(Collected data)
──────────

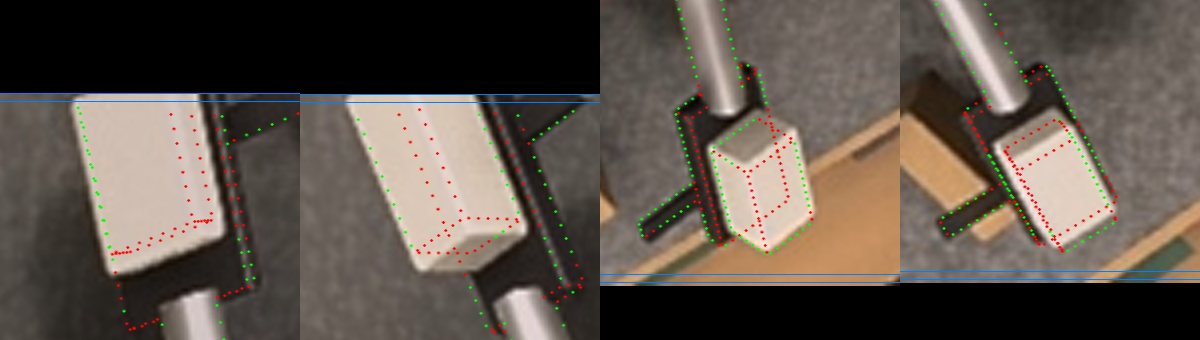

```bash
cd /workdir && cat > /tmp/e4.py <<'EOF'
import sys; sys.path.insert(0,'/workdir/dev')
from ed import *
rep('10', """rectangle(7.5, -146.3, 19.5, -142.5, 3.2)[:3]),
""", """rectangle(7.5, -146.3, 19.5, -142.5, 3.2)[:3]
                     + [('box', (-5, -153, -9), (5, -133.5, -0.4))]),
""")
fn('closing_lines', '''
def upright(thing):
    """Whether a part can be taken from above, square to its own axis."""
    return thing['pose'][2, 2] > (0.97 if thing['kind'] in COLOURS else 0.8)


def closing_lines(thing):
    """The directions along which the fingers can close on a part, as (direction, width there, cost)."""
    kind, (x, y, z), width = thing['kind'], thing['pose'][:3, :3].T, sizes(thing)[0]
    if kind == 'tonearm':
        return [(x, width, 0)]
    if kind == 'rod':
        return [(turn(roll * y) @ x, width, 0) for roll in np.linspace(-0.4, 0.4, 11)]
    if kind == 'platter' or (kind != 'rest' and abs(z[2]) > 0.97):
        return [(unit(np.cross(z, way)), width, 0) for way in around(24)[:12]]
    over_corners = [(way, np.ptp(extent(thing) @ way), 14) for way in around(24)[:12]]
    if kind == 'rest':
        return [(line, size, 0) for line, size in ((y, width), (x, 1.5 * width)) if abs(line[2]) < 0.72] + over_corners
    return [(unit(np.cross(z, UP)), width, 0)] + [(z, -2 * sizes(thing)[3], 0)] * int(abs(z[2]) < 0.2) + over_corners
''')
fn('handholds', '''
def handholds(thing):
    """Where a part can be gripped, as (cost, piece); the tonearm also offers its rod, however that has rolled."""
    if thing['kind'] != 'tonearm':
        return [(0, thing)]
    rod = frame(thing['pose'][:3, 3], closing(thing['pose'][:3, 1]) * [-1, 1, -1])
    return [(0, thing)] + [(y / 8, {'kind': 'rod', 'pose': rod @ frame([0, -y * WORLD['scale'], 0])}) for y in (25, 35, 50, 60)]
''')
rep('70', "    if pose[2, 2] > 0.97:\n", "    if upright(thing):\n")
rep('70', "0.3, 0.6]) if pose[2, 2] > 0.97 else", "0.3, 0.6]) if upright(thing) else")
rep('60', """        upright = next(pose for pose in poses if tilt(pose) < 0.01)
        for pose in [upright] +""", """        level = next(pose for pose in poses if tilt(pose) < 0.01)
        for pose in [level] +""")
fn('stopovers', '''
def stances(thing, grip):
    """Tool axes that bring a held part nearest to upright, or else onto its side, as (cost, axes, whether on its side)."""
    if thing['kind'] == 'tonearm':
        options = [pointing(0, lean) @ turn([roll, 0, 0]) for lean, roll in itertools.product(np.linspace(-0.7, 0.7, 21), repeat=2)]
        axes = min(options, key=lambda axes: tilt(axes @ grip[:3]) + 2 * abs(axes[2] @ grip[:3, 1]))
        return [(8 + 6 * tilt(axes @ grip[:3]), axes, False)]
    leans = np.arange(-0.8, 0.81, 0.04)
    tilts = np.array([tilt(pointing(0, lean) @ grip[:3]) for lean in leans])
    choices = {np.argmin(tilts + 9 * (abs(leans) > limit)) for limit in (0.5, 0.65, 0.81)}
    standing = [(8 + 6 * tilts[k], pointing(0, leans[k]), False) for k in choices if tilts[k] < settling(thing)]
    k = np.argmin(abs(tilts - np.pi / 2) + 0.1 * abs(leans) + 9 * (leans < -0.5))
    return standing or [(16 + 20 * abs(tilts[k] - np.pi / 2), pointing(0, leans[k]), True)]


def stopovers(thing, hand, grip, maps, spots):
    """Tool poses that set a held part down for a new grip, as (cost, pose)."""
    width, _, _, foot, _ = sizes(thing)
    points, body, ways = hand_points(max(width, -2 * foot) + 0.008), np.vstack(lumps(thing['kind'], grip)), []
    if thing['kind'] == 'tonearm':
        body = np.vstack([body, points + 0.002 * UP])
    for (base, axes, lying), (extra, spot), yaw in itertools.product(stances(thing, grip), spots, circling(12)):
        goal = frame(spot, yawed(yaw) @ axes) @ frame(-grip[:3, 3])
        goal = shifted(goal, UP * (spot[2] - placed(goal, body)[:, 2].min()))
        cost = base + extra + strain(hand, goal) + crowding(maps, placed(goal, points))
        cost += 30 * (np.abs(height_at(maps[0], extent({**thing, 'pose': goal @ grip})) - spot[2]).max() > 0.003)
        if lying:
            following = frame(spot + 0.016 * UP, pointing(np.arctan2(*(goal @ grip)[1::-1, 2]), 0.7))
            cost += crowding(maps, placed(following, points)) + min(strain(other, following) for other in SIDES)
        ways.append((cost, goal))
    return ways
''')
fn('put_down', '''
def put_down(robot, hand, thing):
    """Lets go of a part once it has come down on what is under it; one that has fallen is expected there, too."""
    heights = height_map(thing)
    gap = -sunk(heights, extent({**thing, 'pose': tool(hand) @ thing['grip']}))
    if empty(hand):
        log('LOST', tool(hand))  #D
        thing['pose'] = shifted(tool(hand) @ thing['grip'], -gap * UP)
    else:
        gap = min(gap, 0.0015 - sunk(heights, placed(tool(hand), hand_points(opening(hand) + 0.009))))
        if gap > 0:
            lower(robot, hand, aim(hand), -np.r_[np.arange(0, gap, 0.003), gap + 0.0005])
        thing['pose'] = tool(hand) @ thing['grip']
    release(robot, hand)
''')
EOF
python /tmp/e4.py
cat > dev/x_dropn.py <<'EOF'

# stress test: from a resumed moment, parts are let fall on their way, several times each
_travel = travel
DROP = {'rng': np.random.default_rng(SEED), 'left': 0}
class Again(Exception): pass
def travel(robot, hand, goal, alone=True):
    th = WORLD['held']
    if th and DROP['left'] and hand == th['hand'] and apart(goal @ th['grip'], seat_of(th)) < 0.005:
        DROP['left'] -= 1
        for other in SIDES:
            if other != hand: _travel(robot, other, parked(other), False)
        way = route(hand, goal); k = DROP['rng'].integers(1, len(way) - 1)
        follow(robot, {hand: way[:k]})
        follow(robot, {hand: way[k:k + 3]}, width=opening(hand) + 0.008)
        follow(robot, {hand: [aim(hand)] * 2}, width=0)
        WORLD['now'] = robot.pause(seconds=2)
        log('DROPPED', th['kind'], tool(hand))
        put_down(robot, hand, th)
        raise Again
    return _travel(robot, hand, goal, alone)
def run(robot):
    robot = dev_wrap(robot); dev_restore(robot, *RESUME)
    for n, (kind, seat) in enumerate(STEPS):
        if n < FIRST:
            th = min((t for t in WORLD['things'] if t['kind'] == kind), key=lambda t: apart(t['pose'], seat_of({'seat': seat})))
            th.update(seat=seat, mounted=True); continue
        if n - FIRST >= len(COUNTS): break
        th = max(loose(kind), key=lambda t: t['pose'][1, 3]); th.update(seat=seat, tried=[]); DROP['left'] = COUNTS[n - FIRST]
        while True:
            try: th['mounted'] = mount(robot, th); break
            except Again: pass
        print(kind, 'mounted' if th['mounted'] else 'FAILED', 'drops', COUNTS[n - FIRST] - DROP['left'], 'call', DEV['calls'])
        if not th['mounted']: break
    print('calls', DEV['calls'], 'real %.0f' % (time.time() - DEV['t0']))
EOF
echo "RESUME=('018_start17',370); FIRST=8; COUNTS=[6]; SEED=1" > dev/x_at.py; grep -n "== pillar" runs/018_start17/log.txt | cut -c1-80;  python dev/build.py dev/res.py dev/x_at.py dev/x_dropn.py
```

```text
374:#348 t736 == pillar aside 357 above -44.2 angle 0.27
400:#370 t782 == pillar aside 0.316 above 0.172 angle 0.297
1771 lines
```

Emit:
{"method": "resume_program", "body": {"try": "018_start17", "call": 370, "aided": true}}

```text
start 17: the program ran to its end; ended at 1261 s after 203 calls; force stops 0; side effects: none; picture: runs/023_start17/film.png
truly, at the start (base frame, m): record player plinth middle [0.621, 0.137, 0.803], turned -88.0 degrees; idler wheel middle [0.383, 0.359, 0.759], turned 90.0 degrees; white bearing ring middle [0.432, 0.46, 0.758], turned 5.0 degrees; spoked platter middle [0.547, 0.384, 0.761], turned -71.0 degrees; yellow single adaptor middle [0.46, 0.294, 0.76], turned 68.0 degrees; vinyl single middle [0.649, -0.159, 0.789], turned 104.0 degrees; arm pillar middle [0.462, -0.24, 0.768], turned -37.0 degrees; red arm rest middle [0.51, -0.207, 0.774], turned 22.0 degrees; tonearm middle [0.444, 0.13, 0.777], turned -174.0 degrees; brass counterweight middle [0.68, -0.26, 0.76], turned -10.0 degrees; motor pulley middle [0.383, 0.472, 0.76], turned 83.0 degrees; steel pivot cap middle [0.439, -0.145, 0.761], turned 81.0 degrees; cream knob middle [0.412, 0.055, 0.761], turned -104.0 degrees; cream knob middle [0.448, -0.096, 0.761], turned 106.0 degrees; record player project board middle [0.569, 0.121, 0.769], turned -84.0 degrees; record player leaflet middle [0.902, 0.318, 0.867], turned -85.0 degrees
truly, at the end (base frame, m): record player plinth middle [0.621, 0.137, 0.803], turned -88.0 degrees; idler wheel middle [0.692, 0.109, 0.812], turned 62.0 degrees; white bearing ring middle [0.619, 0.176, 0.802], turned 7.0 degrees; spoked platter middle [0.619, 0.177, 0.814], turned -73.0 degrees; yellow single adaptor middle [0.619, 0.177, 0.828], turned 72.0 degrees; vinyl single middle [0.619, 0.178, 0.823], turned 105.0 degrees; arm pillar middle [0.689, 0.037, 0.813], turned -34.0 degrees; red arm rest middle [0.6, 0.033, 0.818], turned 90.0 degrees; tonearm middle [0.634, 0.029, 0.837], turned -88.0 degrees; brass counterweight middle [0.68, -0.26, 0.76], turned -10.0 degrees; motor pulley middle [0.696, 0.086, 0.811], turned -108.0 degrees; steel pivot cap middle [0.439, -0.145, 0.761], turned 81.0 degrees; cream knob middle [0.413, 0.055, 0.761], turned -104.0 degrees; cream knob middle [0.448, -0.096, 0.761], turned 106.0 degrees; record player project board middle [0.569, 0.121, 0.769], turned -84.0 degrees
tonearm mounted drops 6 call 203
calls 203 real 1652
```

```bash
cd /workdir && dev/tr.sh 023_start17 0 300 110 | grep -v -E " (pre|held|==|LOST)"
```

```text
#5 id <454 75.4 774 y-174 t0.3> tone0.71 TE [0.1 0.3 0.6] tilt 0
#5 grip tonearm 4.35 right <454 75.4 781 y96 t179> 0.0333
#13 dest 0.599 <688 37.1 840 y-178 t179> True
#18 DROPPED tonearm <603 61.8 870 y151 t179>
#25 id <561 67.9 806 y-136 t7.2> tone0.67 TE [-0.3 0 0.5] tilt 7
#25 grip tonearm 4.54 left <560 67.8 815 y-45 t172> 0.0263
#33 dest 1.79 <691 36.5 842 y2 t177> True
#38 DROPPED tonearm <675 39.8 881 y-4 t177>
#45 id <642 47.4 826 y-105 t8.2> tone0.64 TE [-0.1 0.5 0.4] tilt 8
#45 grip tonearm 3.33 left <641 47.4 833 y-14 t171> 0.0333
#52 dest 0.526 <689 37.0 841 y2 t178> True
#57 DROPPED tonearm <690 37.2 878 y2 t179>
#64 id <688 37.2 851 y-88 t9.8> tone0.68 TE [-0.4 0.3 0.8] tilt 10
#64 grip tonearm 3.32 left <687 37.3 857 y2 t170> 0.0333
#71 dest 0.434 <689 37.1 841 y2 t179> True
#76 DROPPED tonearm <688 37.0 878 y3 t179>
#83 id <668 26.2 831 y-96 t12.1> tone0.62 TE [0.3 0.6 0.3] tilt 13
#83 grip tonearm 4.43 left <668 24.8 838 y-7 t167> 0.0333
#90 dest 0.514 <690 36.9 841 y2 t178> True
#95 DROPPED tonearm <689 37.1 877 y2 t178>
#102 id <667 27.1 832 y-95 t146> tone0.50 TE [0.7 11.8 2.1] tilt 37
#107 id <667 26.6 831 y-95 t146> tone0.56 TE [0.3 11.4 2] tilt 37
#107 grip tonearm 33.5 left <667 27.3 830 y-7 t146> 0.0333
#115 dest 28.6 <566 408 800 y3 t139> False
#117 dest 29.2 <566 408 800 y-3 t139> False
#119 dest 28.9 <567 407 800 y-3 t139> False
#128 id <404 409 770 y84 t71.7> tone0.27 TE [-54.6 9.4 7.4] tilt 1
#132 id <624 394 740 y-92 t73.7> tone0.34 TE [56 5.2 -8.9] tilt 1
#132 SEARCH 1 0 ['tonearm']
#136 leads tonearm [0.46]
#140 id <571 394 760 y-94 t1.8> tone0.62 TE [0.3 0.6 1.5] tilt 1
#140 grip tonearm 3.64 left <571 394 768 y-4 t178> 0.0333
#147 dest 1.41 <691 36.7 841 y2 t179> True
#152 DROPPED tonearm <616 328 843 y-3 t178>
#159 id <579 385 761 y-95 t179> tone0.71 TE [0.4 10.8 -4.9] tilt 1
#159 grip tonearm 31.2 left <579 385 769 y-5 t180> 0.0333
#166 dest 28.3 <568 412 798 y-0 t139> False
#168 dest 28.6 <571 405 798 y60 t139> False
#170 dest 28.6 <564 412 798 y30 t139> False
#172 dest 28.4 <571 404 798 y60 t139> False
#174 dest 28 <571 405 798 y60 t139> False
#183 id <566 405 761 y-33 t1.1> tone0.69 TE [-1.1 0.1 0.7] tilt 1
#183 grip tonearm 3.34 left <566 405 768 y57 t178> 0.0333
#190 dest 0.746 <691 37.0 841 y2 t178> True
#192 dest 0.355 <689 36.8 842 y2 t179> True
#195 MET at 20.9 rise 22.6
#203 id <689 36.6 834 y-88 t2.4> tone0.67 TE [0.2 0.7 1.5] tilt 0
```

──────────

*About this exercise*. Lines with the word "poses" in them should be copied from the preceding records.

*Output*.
rep('60', """        upright = next(pose for pose in poses if tilt(pose) < 0.01)
        for pose in [upright] +""", """        level = next(pose for pose in poses if tilt(pose) < 0.01)
    """Tool poses that set a held part down for a new grip, as (cost, pose)."""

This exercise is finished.